Podemos dizer que este tema entrou na cena pública, quando, em 2007, o Fórum
Nacional da Juventude Negra – FONAJUNE lançou a campanha nacional “Contra o
Genocídio da Juventude Negra”. Em 2008, foi realizada a 1ª. Conferência Nacional
de Políticas Públicas de Juventude, e das 22 prioridades eleitas nesta CNPPJ, a
proposta mais votada foi a indicada pela juventude negra que tematizava
justamente os homicídios de jovens negros.
Depois de passar CONJUVE, o tema foiabsorvido pelo Executivo, no final de
2010, através da Secretaria de Políticas de Igualdade Racial – SEPPIR, com a
realização de uma oficina chamada “Combate à mortalidade da juventude negra”.Com
a sucessão presidencial, a pauta – deixada de lado pela SEPPIR, em 2011 – foi
reincorporada pela Secretaria Nacional de Juventude (SNJ), ligada à Secretaria
Geral da Presidência da República-SG/PR, em meados de 2011. A SNJ sugeriu que o
Fórum Direitos e Cidadania (coordenado pela SG/PR), que reúne os principais
ministérios ligados ao tema, tomasse para si a questão.

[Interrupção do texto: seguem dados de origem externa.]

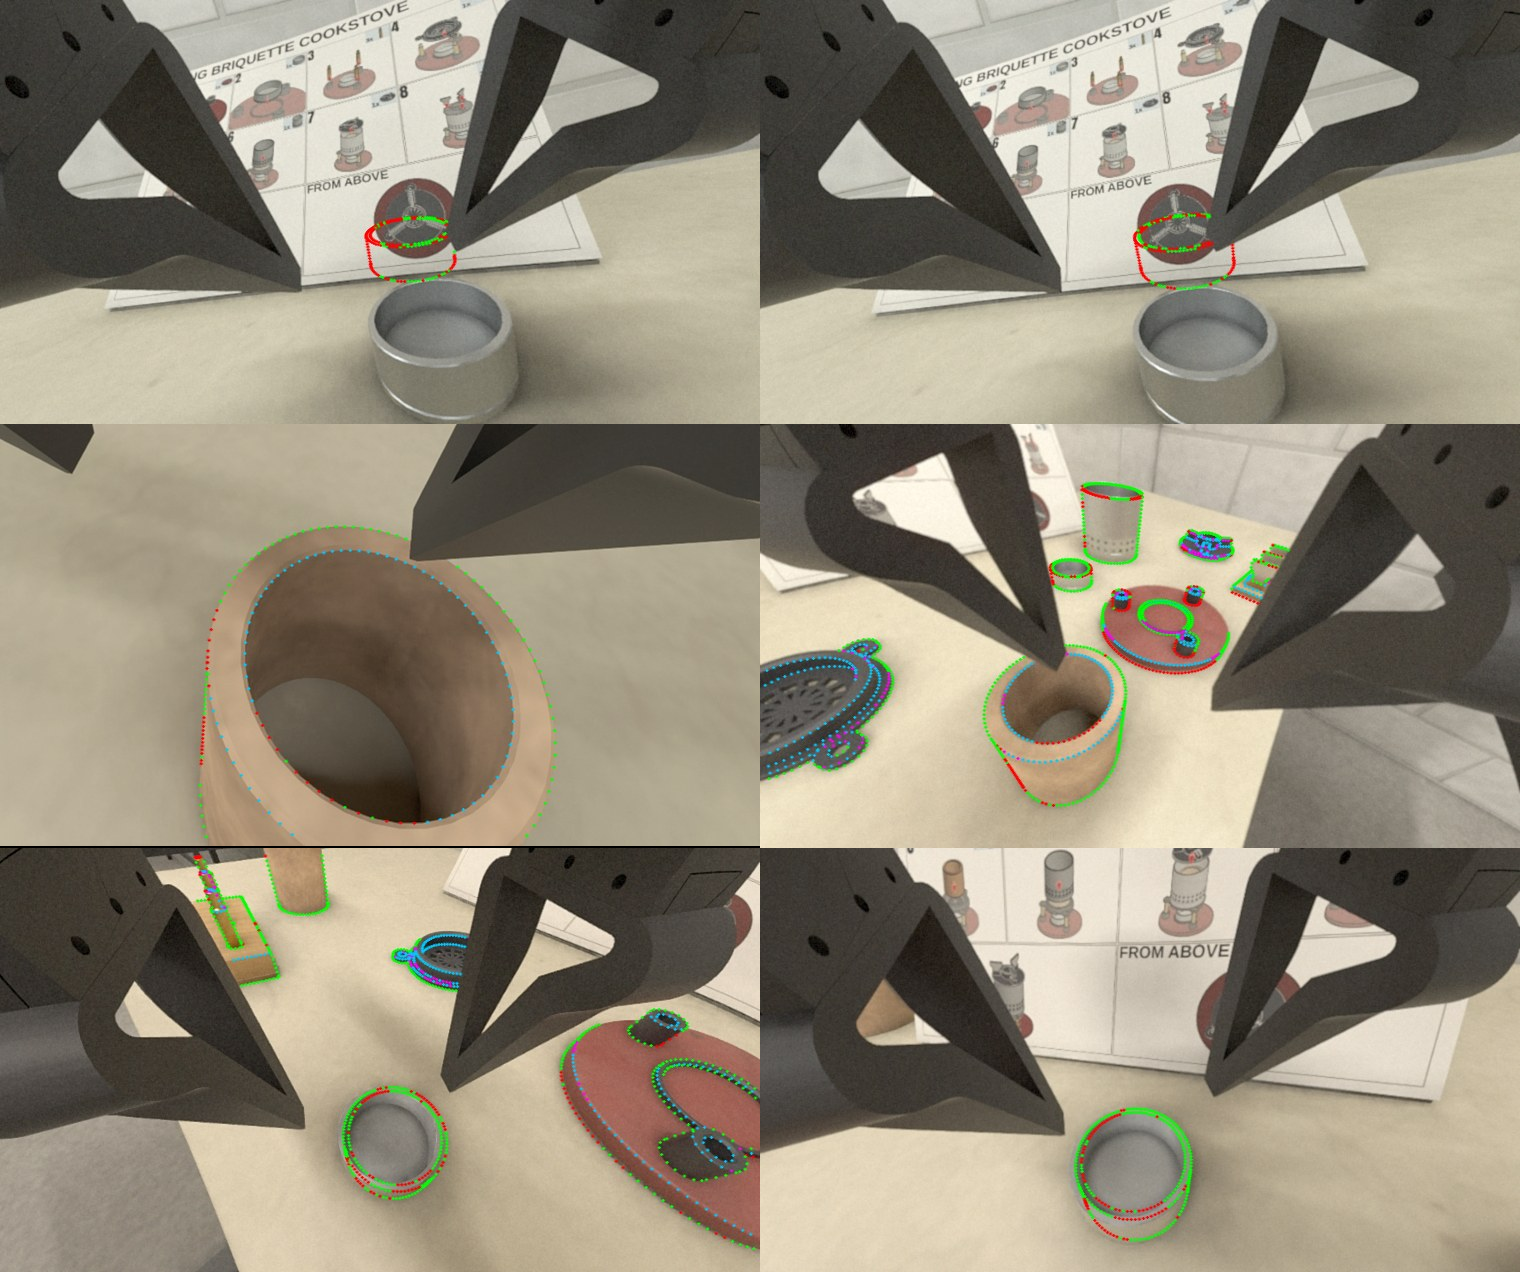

Foi o que aconteceu, a
partir da criação de uma Sala de Situação da Juventude Negra dentro do Fórum. A
partir daí desencadeou-se uma agenda nos moldes participativos para o
desenvolvimento de propostas que agissem pela redução da violência contra a
juventude negra.
Problema velho, soluções inovadoras
Esta pauta, de início, podemos sugerir que possui um caráter especialmente
participativo. Pois inicia-se com uma Conferência de participação social e passa
a ser discutido pelo Conjuve. Depois, quando chega ao executivo, mantém este
formato de discussão.
O problema a ser enfrentado é bem complexo. Até hoje algumas iniciativas que
dialogam com este público de juventude negra. Entretanto, existe uma dissonância
entre elementos fundamentais para o êxito de uma ação que vise combater os
homicídios de jovens negros. Para estas políticas, quando há orçamento, não há
reconhecimento de diferenças; quando o projeto aborda a juventude negra, não há
recursos. E quando há reconhecimento com recursos, não existe foco nos jovens
mais vulneráveis.
Assim, esta agenda deve ser trabalhada pelo poder público a partir de duas
concepções distintas de políticas públicas e a partir de uma noção convergente
de direitos, pois o direito à vida de certa juventude (a juventude
negra) e elaborada a partir do reconhecimento de diferenças.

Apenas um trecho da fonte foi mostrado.